SERAYUNEWS-Yayasan Tlasih 87 yang merupakan yayasan yang memiliki konsentrasi terhadap kebudayaan Jawa memiliki sebuah permintaan. Mereka meminta agar pemerintah Kabupaten Banjarnegara menjadikan baju mangkokan yang merupakan baju khas Dieng sebagai baju adat resmi bagi Kabupaten Banjarnegara. Hal ini diungkapkan dalam audiensi dengan DPRD Banjarnegara, Senin (17/2/2025).
Ketua Umum Yayasan Tlasih 87 Banjarnegara Sigit Dwi Sasongko mengatakan, baju itu memiliki sejarah panjang sejak zaman purba.
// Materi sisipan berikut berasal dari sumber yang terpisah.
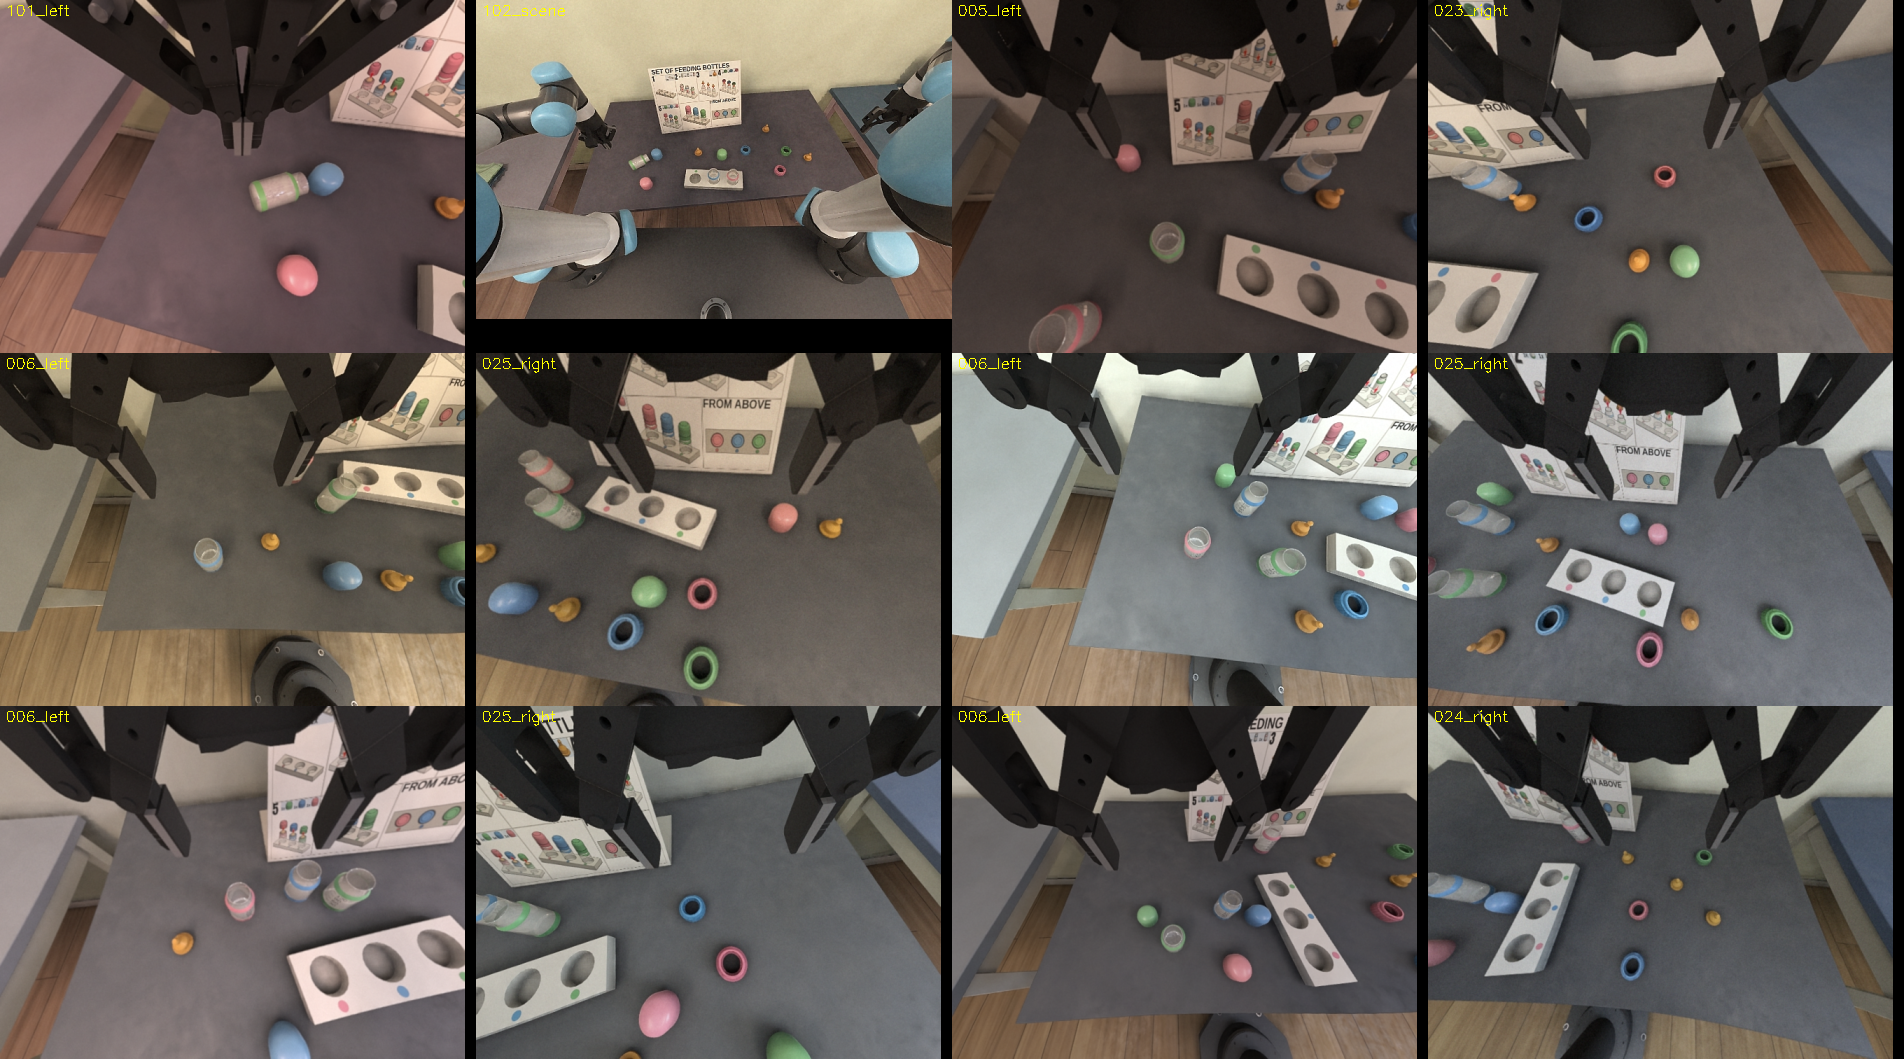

Bahkan, dari penuturan sesepuh yang juga juru kunci Dieng Kulon menyebutkan jika baju tesebut tetap lestari sejak zaman purba hingga Mataram Islam.
Baju mangkokan berwarna hitam tanpa kerah dan berkancing dengan kombinasi celana hitam komprang serta ikat kepala lenting yang juga berwarna hitam. Kemudian ada sarung dikalungkan ke leher. Dia mengatakan, baju tersebut juga dipakai dalam perjuangan. Pakaian tersebut, katanya, dikombinasi dengan memakai sandal jepit sebagai alas kaki serta bersenjatakan bambu runcing.
“Pakaian ini menjadi bagian dan saksi sejarah perjuangan masyarakat Dieng,” katanya.
Untuk itu, Yayasan Ltasih 87 berharap pakaian adat Dieng yang dikenal dengan mangkokan ini dapat diusulkan dan dijadikan sebagai baju resmi adat Kabupaten Banjarnegara.
Terkait hal tersebut, Wakil Ketua DPRD Banjarnegara Agus Junaidi mengatakan, keberadaan baju mangkokan ini memang sangat menarik. Sehingga usulan ini dinilai perlu untuk ditindaklanjuti dengan kajian sejarah yang lebih mendalam. Nantinya, teknis penetapan ini dapat dilakukan dengan dibuat Peraturan Bupati (Perbup) dan akan dilaksanakan oleh OPD.
“Saya pikir sah-sah saja masukan seperti ini, dan ini hal positif dalam rangka memperkuat budaya Banjarnegara,” ujarnya.
Adanya usulan baju mangkokan sebagai baju adat daerah Banjarnegara ini juga mendapatkan dukungan dari Ketua Tim Ahli Cagar Budaya (TACB) Banjarnegara Heni Purwono. Namun sebelum hal tersebut, diharapkan ada kajian terhadap baju adat tersebut secara komperhensif, dengan begitu ke depan ketika sudah ditetapkan tidak menimbulkan perdebatan.
“Kalau acuannya Dieng, mungkin kita juga perlu melihat relief candi-candi maupun arca yang ada di sana. Namun saya rasa itu hal yang sulit diwujudkan, karena zaman dahulu rata-rata memakai baju lancingan, hanya bagian bawah yang tertutup kain. Maka perlu dicari referensi yang lebih dalam dan jelas, pada era apa baju adat mangkokan itu dipakai. Bisa jadi dikaitkan dengan era tahun 1571 dimana Banjarnegara atau Banjarpetambakan berdiri,” katanya.
Ketua DPRD Banjarnegara Anas Hidayat berharap, aspirasi dari Yayasan Tlasih 87 ini dapat memperkuat kebudayaan Banjarnegara. “Kalau ingin arahnya ke Dieng sentris, ayo kita dukung. Kaji secara mendalam, jangan angin-anginan. Juga ke depan saya harap Dieng juga lebih kita tunjukkan jati diri budayanya, sepertinya kegiatan-kegiatan dalam gelaran Dieng Culture Festival harus lebih mencirikan budaya Dieng,” katanya.
Kepala Bidang Kebudayaan Dinparbud Banjarnegara Yelly Harmoko mengungkapkan, sebelum ditetapkan sebagai baju adat resmi, kajian yang mendalam tentang baju mangkokan dapat menjadikan baju tersebut sebagai Warisan Budaya Tak Benda (WBTB) asli Banjarnegara.
“Silakan dikaji lebih dalam, akan kita fasilitasi untuk dijadikan sebagai WBTB. Kita sudah punya Dawet Ayu yang sudah ditetapkan sebagai WBTB dan berikutnya adalah ritus Ujungan dan Batik Gumelem,” ujarnya.